Depuis plus d’une vingtaine d’années, nous assistons, dans le domaine de la santé en France, au développement de la notion, devenue fondamentale, de « démocratie sanitaire ». Celui que l’on nomme désormais « l’usager du système de santé » doit être placé au centre des attentions : il s’agit de faire de lui le véritable protagoniste de la prise en charge médicale. Parallèlement à cet impératif, qui entend redessiner les contours de l’agir soignant, nous pouvons constater, ces dernières années, un essoufflement touchant les acteurs et actrices du système de santé français. Les principaux concernés pointent en effet l’impossibilité organisationnelle de concilier cette volonté d’une relation médicale basée sur la notion de care, qui puisse véritablement permettre une autonomie des personnes prises en charge, avec les moyens supposés par la répartition actuelle des ressources du système français de la santé et de ses services. Cet essoufflement nous paraît accéléré encore depuis la pandémie de COVID-19 et la crise sanitaire qu’elle a suscitée. Dans ce contexte, l’appréhension de la prise de parole de personnes soignées et, plus largement, des conditions de possibilité d’une rencontre intersubjective entre les différents acteurs de la relation de soin, est apparue comme un enjeu majeur, quoique largement impacté. En effet, la concentration des services de santé sur la dimension technique de la crise et les effets de la « distanciation sociale », ont posé aux soignants de nombreux questionnements à propos de l'appréhension de l’expressivité des personnes soignées. Devant ces injonctions paradoxales faites aux soignants et aux administrateurs de l’accompagnement médico-social en France, il nous a paru important de se saisir théoriquement de ce que pouvait être une rencontre, dans le contexte de la mise en présence des professionnels du soin et des personnes qui sont soignées par eux. Il s’agit de tenter de percevoir à quel point la rencontre, dans le contexte du soin, constitue un enjeu central de l’accompagnement thérapeutique ; il nous semble que nous atteler à cet effort théorique peut nous permettre de contribuer à penser les conséquences de la crise sanitaire contemporaine, et ainsi de contribuer à discerner les impératifs d’une organisation du système de santé qui puisse véritablement permettre aux soignants de réinvestir la dimension humaine de la relation de soin.

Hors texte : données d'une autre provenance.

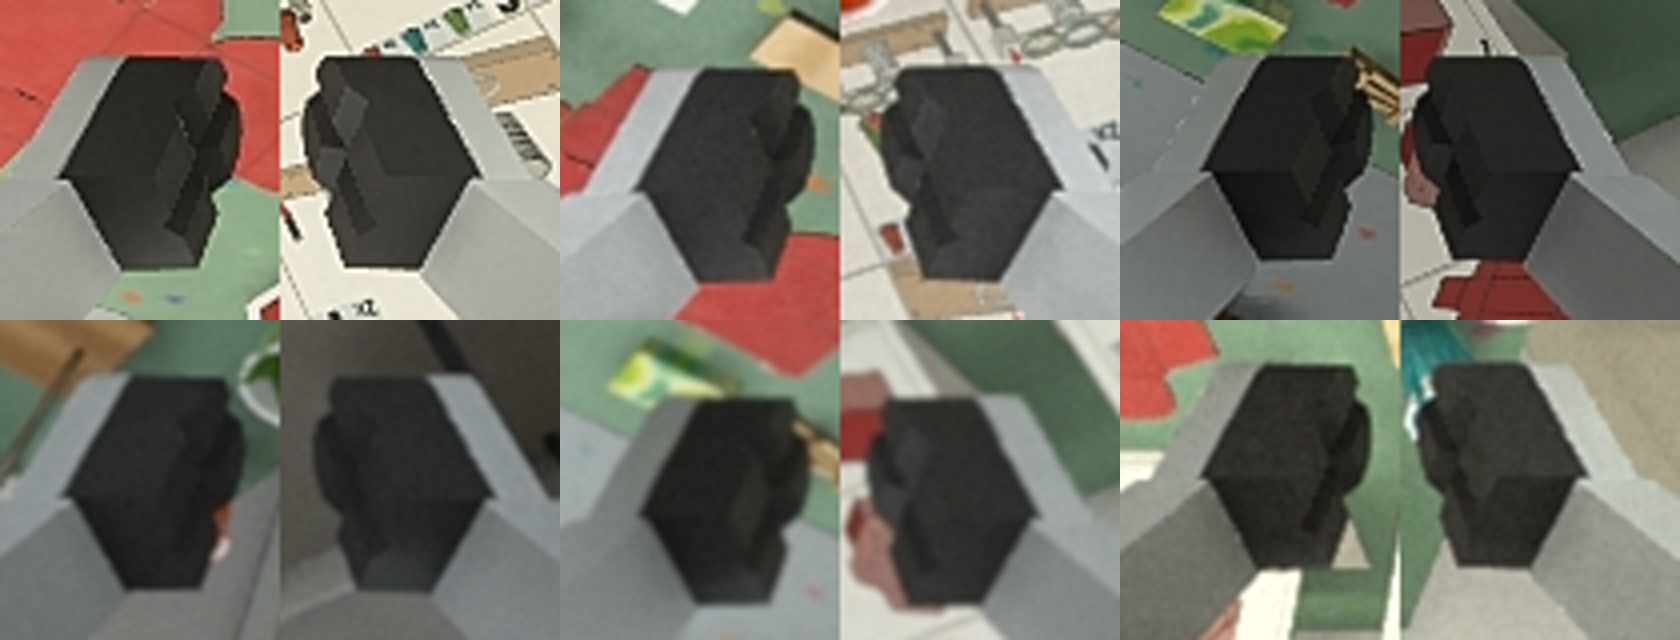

Pour tenter d’initier une réflexion à partir de ces questionnements préliminaires, nous nous sommes concentrés sur un pan spécifique de la prise en charge soignante qu’est le contexte des soins critiques ; ce champ constitue un moment de la prise en charge médicale et paramédicale qui interroge la possibilité même de la poursuite de l’existence. Pour l’appréhender, il nous a semblé pertinent de nous baser sur des auteurs de tradition phénoménologique ; dans ce contexte, Autrui y est considéré comme une intentionnalité se présentant toujours médiatement. Or, il nous semble que cette médiateté de la présentation de l’Autre, non seulement s’élabore d’une manière particulière dans le contexte des soins critiques, mais qu’elle est également comme renvoyée au sujet lui-même. Les soins critiques supposent en effet une situation où le sujet apparaît pour lui-même en tant que fondamentalement autre, et à ce titre, devient, pour lui-même, incompréhensible.
Comprendre ce que peut être la Rencontre dans le contexte du soin suppose pour nous d’avoir accès à la façon qu’ont les personnes qui sont concernées par elle de l’appréhender.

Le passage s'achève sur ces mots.